Stochastic projections were made to provide forecasts of stock size and catches in 2006-2007 consistent with target reference points established in the FMP. The projections assume that recent patterns of discarding will continue over the time span of the projections. Different patterns that could develop in the future due to additional trip and bag limits and fishery closures have not been evaluated. The partial recruitment pattern (including discards) used in the projections was estimated as the geometric mean of F at age for 2003-2005, reflecting recent conditions in the fisheries. Mean weights at age were estimated as the geometric means of 2003-2005 values.
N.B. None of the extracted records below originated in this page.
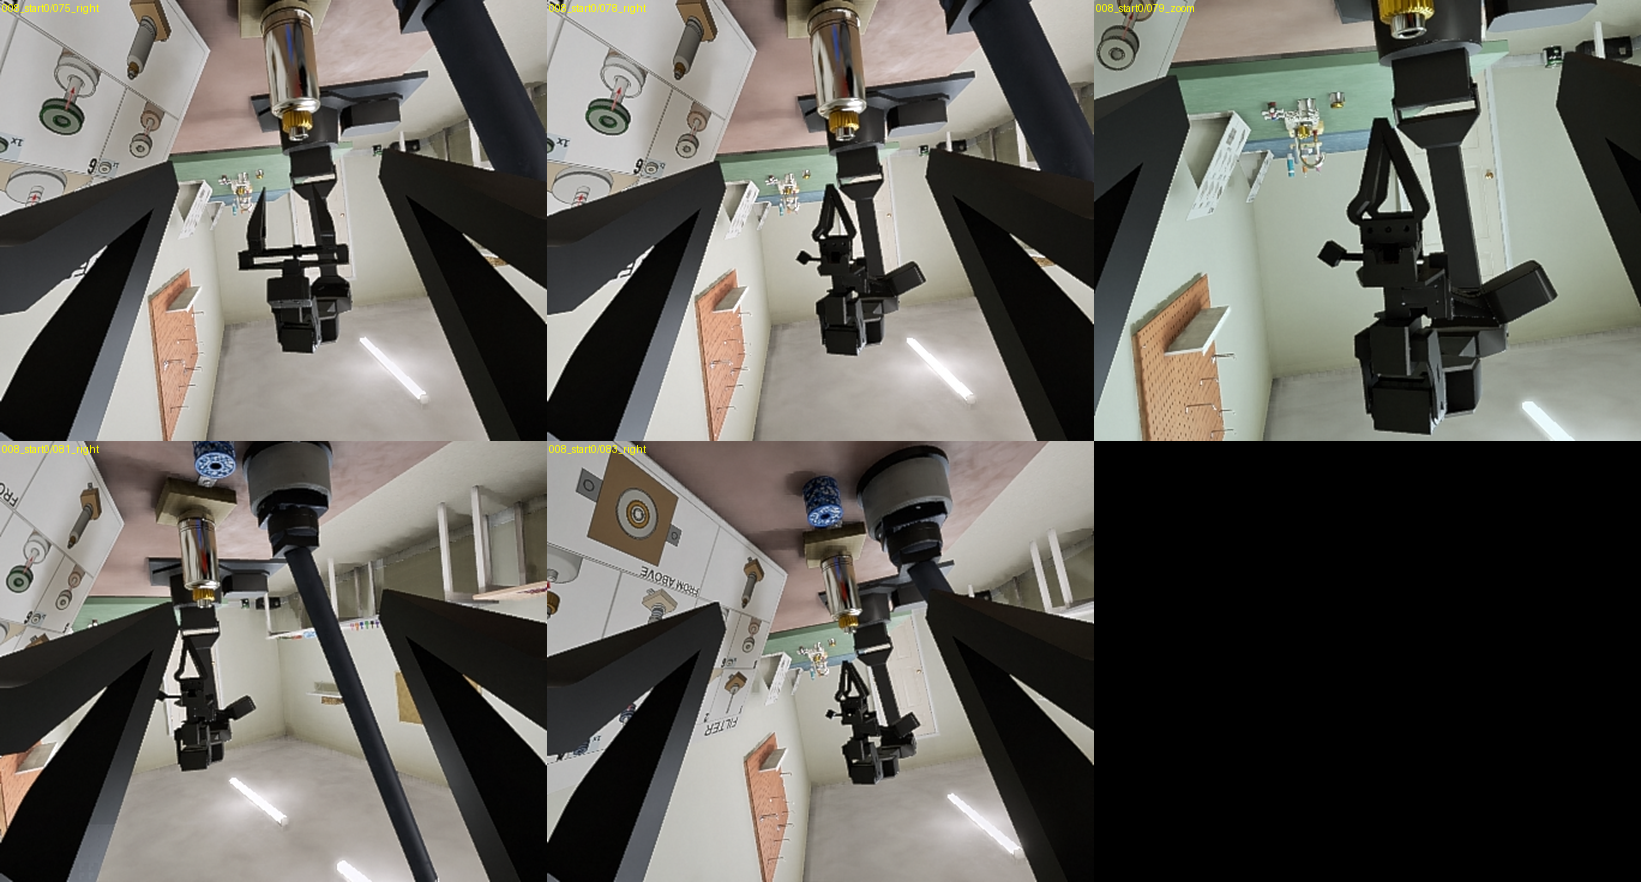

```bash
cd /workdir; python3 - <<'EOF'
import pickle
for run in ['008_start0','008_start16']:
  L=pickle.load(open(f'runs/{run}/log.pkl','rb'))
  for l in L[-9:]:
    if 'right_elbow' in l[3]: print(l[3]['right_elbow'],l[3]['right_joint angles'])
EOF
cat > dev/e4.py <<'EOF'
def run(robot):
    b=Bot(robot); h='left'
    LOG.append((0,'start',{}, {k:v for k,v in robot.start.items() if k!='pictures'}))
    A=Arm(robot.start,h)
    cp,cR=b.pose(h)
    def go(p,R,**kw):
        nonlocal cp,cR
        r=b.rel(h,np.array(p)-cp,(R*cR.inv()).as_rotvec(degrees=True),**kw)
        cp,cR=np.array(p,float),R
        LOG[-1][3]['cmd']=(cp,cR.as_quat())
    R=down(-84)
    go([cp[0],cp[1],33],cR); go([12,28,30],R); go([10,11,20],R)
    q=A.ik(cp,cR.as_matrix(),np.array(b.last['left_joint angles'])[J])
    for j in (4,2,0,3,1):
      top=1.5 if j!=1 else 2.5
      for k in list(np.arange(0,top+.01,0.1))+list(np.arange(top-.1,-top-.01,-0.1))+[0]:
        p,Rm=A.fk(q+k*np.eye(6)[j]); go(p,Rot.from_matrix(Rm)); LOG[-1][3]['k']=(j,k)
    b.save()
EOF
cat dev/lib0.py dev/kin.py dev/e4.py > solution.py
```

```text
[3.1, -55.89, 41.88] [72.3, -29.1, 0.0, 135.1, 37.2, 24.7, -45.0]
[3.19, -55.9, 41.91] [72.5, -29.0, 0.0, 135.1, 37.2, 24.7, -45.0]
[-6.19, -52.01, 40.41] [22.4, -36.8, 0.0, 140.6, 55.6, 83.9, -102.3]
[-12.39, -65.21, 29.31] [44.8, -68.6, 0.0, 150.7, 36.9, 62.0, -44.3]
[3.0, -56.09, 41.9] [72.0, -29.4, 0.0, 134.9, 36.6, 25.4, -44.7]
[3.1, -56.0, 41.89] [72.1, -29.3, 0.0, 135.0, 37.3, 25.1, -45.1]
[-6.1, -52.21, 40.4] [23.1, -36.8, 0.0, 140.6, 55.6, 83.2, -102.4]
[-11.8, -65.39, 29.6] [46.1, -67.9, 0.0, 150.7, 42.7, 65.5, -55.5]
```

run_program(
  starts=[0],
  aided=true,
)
Separate mean weight at age vectors were developed for the January 1 biomass, landings, and discards.

One hundred projections were made for each of the 1000 bootstrapped realizations of 2006 stock sizes from the final VPA, using algorithms and software described by Brodziak and Rago (MS 1994) as implemented in the NFT AGEPRO version 3.20. Future recruitment at age 0 was generated randomly from a cumulative density function of the VPA recruitment series for 1982-2005 (median recruitment = 32.7 million fish).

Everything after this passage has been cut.